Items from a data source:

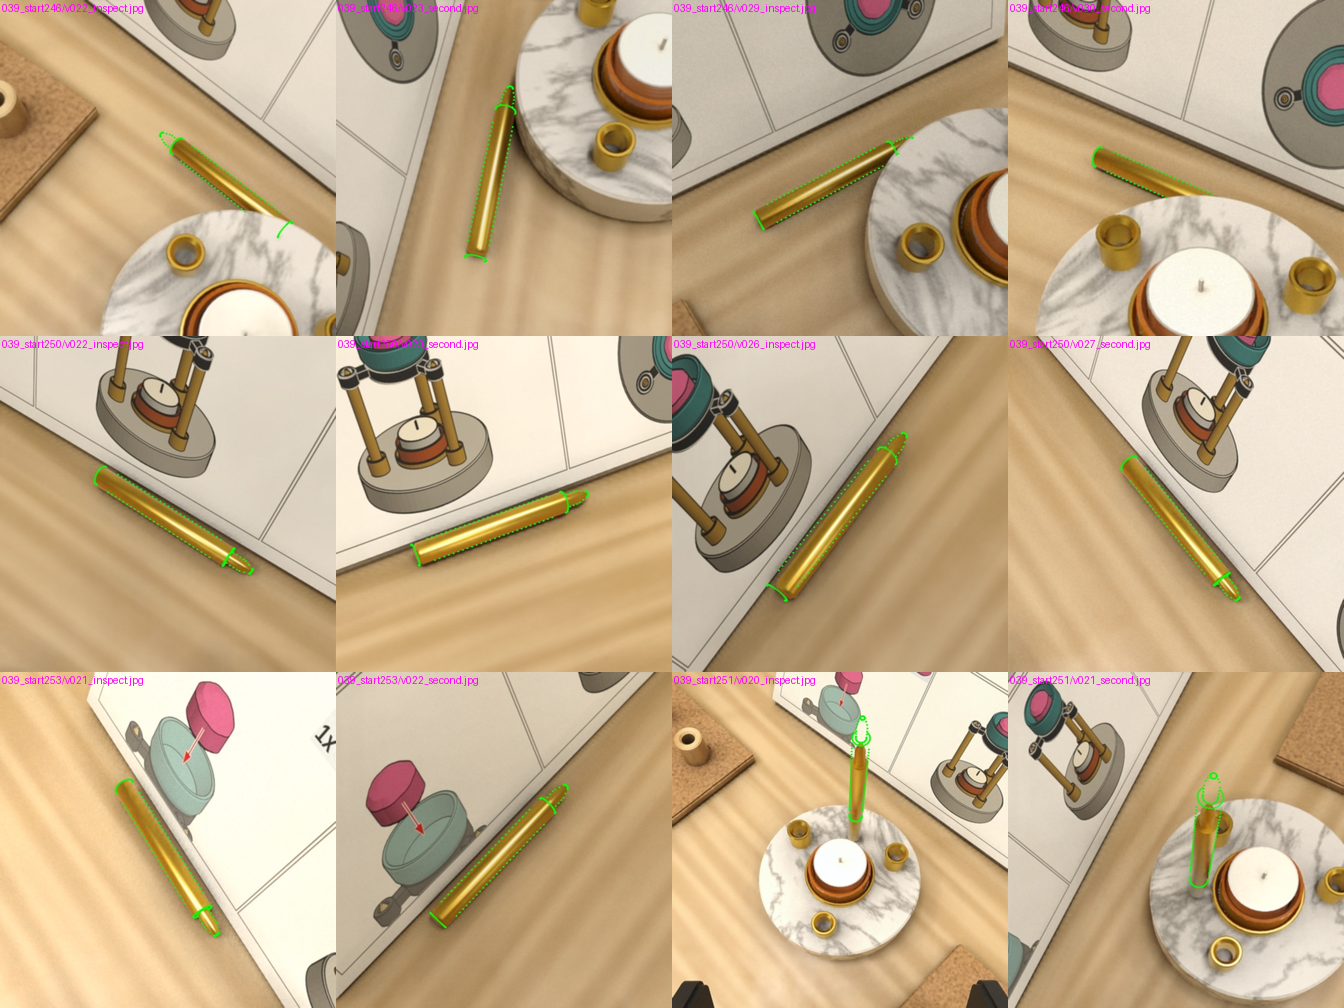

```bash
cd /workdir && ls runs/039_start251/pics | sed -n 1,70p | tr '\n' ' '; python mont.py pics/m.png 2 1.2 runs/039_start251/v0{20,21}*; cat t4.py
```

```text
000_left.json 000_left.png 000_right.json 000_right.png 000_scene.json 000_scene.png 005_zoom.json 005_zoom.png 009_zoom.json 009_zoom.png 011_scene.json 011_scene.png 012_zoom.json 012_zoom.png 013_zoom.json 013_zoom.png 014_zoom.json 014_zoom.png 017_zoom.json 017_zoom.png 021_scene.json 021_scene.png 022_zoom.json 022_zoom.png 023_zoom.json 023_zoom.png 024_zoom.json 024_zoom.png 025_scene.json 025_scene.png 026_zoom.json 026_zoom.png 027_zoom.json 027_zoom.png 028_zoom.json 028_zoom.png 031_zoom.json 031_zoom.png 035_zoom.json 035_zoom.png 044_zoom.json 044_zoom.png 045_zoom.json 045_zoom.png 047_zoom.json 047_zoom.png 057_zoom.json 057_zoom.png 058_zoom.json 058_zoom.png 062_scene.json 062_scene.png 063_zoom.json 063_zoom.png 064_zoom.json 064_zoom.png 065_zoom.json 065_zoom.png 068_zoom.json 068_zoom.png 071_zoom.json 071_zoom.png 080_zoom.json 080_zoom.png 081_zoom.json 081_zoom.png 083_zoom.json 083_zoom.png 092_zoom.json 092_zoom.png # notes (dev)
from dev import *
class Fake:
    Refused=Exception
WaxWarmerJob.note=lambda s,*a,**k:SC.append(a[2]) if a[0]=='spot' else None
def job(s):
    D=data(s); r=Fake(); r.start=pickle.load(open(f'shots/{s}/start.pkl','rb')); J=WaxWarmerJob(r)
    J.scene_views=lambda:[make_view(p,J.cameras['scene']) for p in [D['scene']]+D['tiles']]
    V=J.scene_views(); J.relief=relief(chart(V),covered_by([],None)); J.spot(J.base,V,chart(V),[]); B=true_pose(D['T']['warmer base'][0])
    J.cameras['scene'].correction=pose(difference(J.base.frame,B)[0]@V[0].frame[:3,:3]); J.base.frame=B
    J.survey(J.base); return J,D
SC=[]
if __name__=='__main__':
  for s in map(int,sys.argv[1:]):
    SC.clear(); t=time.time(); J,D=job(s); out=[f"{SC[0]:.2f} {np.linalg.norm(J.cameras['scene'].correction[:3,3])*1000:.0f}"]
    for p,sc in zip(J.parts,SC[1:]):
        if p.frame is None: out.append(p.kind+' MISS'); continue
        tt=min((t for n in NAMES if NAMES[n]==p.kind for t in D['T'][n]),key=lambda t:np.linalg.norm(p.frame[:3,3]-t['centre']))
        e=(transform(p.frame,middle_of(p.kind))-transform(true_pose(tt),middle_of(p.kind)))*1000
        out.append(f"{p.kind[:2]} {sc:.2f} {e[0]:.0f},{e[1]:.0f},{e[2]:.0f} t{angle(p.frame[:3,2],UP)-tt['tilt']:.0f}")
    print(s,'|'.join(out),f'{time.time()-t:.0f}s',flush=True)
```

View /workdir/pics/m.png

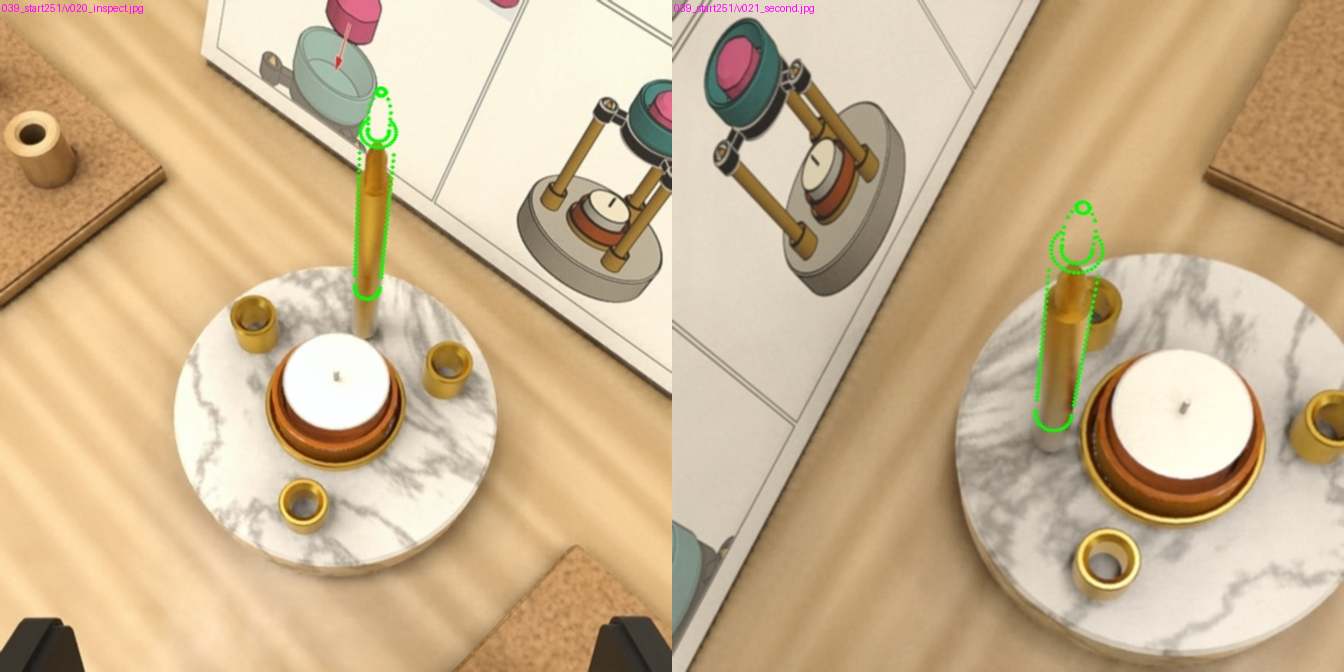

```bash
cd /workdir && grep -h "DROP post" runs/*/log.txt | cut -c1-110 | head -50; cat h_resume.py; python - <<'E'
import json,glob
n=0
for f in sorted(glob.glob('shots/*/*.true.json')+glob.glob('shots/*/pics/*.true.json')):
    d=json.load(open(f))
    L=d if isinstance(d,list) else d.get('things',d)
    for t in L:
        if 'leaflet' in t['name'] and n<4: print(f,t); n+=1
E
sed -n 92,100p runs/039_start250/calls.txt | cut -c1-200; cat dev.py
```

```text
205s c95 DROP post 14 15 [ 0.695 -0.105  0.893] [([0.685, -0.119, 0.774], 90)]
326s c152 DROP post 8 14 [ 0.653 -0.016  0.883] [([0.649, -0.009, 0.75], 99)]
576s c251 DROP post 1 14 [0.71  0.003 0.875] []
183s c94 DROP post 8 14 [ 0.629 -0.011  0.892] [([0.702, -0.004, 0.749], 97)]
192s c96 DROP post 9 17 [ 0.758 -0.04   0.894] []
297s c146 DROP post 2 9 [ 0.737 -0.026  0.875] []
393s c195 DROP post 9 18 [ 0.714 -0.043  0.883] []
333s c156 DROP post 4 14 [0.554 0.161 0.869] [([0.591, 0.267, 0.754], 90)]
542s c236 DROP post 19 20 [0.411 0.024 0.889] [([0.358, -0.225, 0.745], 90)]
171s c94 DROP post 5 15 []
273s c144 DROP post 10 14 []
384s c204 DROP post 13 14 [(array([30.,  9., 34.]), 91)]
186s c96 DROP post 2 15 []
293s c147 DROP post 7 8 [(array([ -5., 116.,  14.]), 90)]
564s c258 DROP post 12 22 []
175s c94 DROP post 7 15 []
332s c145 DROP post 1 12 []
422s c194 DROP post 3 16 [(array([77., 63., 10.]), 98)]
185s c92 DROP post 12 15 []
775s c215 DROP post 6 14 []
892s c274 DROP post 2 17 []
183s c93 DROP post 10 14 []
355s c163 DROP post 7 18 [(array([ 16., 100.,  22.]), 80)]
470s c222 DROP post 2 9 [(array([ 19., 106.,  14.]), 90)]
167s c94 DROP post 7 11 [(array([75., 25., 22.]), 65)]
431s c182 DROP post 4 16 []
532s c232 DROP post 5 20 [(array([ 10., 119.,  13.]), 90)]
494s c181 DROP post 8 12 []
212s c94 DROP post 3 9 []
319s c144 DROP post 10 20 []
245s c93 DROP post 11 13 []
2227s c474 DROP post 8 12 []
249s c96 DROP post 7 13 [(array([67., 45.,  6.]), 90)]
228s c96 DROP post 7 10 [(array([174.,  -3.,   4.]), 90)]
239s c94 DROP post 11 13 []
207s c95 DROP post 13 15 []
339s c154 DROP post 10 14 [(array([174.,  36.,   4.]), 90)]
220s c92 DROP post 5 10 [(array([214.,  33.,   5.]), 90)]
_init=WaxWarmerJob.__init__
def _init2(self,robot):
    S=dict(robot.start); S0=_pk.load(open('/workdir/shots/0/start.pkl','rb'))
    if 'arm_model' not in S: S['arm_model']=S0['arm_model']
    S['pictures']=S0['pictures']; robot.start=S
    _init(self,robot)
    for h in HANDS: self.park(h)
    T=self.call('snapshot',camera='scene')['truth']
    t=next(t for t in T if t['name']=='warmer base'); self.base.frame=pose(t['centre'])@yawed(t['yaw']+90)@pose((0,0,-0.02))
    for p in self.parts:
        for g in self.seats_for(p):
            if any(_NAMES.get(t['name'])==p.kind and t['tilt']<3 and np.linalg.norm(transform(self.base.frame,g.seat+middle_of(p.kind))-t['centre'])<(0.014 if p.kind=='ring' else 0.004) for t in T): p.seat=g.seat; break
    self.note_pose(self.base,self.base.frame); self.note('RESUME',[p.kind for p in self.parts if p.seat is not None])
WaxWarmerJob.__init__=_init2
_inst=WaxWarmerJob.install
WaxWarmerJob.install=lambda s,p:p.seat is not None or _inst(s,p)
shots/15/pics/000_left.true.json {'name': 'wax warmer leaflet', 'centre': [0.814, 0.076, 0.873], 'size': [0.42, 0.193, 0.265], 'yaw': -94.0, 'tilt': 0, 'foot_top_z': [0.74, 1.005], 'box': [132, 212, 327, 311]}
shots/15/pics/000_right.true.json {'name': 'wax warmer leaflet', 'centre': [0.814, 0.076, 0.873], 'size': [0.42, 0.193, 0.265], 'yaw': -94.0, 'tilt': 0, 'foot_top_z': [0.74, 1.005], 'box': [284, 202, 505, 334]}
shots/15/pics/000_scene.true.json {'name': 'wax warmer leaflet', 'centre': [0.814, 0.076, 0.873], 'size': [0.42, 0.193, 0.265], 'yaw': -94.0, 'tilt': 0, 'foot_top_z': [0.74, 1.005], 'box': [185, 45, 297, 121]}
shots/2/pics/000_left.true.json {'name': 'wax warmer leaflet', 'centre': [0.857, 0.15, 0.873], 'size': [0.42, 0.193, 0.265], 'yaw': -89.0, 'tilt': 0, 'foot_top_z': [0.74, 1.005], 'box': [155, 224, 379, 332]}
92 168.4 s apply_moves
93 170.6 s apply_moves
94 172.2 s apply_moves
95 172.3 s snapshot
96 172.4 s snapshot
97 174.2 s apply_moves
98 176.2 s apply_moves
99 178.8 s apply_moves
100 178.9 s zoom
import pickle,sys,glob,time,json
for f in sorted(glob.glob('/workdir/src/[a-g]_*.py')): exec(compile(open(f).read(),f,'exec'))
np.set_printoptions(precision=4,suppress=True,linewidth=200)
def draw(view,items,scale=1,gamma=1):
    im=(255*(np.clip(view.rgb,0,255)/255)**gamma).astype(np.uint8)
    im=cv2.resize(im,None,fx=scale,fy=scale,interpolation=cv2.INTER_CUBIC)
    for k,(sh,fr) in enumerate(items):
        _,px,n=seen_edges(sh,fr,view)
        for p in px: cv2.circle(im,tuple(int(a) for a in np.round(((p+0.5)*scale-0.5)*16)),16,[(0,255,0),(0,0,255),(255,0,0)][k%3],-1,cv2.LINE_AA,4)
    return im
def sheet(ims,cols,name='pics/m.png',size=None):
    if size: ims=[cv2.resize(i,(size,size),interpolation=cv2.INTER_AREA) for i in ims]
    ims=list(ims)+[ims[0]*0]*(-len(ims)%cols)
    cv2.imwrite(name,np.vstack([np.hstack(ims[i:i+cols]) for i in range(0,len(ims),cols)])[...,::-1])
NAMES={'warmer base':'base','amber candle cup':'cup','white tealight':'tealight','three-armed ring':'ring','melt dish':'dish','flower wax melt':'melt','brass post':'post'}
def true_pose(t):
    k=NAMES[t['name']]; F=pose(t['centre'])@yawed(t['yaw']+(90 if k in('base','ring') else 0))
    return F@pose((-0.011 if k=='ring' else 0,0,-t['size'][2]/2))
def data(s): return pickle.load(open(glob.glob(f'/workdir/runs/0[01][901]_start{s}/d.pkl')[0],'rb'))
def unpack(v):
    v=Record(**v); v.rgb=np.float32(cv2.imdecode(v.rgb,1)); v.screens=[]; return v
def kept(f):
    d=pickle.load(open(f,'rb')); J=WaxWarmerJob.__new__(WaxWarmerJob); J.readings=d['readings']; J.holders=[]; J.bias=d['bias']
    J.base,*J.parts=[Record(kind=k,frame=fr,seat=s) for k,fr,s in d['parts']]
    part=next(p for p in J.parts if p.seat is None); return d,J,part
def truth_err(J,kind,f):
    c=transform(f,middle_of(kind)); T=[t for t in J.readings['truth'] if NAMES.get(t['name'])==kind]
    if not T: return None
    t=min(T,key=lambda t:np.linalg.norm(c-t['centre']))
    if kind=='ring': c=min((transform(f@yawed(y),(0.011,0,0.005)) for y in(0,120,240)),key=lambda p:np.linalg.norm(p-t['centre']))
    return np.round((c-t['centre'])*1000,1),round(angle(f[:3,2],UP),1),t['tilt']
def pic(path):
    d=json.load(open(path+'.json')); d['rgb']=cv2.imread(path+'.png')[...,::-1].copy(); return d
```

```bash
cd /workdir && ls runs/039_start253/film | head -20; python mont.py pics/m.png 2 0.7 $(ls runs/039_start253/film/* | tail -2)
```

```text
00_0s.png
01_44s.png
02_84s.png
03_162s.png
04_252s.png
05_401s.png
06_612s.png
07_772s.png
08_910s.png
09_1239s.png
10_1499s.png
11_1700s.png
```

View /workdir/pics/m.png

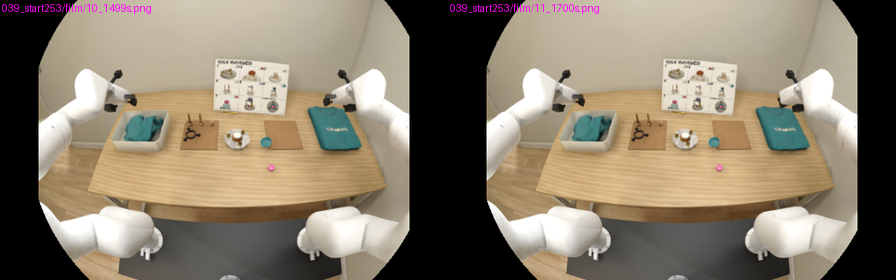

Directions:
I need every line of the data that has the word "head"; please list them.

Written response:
cd /workdir && grep -h "DROP post" runs/*/log.txt | cut -c1-110 | head -50; cat h_resume.py; python - <<'E'
cd /workdir && ls runs/039_start253/film | head -20; python mont.py pics/m.png 2 0.7 $(ls runs/039_start253/film/* | tail -2)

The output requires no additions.